Rumah itu bersih dan luas. dan juga terasa cukup sunyi dan tenang.
Reynand dan Kirana diam-diam melepas sepatu mereka dan memasuki ruang tamu. Mereka berdua belum berbicara satu sama lain sampai mereka sampai di rumah.
Selama dua tahun menikah, mereka tidak pernah berbicara satu sama lain. Keduanya selalu diam, kecuali saat pergi ke pesta atau pertemuan yang banyak menarik perhatian, atau saat mereka berbagi informasi formal yang harus mereka ketahui sebagai pasangan.
Seolah familiar dengan keheningan rumah, begitu dia memasuki rumah, Kirana dengan diam berjalan menuju kamar.
Kemudian, sebuah suara berat terdengar dari belakang.
"Jangan pedulikan apa yang Mama katakan."
Kirana berbalik dan menatap Reynand yang sedang melepas jas hitamnya, dia berhenti di depan ruang ganti dan berkata.
“Mama memang orang yang cerewet. Jadi, dengarkan saja dengan telinga kiri dan keluarkan lewat telinga kanan.”
"......."
Bagaimana bisa mendengarkan dengan telinga kiri dan keluarkan lewat telinga kanan?
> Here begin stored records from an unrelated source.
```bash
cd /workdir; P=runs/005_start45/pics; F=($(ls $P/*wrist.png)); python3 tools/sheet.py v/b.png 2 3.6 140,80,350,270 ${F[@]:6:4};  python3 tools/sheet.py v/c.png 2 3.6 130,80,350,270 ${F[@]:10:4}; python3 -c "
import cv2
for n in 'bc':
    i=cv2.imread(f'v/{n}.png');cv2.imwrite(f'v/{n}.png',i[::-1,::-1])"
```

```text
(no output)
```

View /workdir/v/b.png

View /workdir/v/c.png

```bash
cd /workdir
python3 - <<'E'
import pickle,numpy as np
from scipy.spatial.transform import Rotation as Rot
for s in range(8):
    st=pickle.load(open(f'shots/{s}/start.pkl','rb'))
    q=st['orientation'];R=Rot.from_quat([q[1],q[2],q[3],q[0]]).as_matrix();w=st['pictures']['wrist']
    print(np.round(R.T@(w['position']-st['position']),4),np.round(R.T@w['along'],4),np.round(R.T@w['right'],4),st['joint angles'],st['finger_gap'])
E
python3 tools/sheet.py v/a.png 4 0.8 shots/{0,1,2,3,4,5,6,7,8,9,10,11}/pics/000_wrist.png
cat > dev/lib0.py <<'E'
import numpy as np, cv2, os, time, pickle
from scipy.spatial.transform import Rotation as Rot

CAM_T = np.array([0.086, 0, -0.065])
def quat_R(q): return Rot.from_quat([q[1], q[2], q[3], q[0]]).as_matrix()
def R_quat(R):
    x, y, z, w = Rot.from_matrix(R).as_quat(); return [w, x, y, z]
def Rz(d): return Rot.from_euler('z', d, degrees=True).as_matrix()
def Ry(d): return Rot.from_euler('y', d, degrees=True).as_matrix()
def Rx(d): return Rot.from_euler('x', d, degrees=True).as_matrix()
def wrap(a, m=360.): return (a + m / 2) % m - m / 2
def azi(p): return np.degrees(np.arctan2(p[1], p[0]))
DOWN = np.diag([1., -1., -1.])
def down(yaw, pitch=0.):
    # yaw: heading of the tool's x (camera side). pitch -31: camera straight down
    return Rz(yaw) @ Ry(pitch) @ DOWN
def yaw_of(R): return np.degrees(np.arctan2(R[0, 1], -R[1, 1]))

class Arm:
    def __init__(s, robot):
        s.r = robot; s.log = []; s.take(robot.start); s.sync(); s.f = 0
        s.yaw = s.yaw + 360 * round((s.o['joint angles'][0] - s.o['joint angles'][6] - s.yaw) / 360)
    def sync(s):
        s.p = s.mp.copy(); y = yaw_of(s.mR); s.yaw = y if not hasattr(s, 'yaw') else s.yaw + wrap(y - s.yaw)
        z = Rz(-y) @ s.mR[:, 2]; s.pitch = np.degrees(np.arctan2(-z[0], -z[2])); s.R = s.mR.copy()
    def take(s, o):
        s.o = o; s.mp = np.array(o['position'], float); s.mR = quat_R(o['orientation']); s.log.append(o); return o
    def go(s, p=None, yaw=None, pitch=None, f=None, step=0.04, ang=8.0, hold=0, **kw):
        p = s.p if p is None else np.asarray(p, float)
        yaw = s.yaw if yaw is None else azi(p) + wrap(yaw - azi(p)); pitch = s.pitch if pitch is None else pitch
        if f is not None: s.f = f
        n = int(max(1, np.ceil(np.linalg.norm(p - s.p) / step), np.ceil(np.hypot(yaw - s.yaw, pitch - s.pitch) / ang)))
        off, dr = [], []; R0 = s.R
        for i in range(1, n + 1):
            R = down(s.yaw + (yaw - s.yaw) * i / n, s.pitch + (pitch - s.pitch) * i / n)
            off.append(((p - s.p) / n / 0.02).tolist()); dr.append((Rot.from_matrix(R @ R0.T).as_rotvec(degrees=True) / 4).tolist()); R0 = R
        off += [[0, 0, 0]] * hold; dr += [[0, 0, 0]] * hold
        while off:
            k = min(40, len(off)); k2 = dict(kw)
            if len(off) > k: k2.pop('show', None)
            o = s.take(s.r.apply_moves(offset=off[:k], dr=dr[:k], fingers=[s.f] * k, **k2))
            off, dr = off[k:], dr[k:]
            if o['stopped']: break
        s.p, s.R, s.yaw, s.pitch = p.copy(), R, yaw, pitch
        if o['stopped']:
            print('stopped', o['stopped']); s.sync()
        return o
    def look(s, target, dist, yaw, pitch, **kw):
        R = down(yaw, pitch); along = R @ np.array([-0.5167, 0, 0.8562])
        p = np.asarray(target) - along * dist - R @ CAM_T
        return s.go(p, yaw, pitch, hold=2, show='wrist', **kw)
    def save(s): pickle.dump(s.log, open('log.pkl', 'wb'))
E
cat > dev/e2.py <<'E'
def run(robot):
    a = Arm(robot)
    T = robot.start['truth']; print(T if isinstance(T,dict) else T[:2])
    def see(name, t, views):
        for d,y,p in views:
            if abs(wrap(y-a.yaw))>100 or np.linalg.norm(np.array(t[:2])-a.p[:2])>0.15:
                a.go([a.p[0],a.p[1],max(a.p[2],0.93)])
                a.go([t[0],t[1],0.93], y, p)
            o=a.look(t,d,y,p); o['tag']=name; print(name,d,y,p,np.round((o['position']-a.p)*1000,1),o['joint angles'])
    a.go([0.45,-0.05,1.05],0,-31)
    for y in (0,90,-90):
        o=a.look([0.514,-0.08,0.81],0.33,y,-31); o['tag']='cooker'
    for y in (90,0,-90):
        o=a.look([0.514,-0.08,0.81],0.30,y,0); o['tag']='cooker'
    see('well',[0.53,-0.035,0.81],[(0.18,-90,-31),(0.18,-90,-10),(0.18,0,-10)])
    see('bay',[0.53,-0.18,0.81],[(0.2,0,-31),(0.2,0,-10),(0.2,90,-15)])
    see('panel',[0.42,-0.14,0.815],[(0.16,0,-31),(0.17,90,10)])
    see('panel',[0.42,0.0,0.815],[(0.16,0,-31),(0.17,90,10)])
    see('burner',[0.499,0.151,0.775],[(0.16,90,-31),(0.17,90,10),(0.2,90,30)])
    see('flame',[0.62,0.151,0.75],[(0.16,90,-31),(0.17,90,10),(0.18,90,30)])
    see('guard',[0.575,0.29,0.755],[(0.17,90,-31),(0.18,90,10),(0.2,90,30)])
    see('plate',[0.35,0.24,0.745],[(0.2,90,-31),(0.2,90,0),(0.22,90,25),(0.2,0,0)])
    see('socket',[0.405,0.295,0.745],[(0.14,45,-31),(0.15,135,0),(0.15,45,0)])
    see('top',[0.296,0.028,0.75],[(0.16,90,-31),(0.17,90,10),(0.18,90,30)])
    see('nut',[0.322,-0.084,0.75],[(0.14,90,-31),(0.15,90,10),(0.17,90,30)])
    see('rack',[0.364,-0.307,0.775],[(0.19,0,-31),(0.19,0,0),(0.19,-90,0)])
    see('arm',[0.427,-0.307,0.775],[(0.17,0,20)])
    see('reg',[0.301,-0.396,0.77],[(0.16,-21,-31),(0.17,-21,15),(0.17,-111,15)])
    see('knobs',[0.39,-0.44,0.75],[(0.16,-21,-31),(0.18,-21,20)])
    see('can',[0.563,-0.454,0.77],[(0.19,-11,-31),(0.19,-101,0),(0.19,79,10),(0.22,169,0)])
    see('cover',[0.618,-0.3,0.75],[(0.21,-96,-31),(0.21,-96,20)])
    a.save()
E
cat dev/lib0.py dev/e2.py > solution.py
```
Melihatnya mengatakan hal-hal mustahil dengan begitu mudahnya.
Kirana kehilangan kata-kata untuk sesaat.
"Aku harus segera pergi ke rumah sakit. Seperti yang dikatakan Mama, mungkin ada masalah di tubuhku."
Reynand memandangnya sebentar, lalu melonggarkan dasinya dan berkata.
"Jika ini pemeriksaan menyeluruh, saya setuju."
"......."
"Kamu kehilangan terlalu banyak berat badan akhir-akhir ini. Luangkan waktu dan pergi ke rumah sakit".
"...... Baiklah."
Tatapan Kirana beralih ke tangan Reynand yang sedang membuka kancing bajunya. Saat bagian atas tubuhnya yang kekar terlihat melalui kemeja yang tidak diikat kancing satu demi satu, Kirana menahan nafas tanpa sadar.
Merasakan ujung telinganya semakin panas, dia segera memalingkan muka dan berkata.
“Kalau begitu, kamu pasti lelah, jadi istirahatlah.”
Pada saat itulah Kirana berbalik dan menuju ruangan.
Sebuah tangan yang kuat mencengkeramnya, dan suara rendah terdengar di telinganya.
"Meskipun aku lelah, aku harus melakukan apa yang harus aku lakukan."
Tak lama, sebuah tangan besar melingkari pinggangnya.Matanya sedikit melebar, dan dia menoleh untuk melihatnya.
Melihat matanya yang gelap, Kiran langsung bisa merasakan apa yang akan dia lakukan.
Kirana meraih tangan yang tanpa dia sadari sudah menyentuh resleting roknya.
"Tunggu."
Alis Reynand berkerut karena tangan yang menghentikannya itu. Dapat dimengerti bahwa dia malu, Karena dia tidak pernah berhenti melakukan ini sebelumnya.
Kirana menggigit bibirnya dengan lembut, lalu perlahan membuka mulutnya.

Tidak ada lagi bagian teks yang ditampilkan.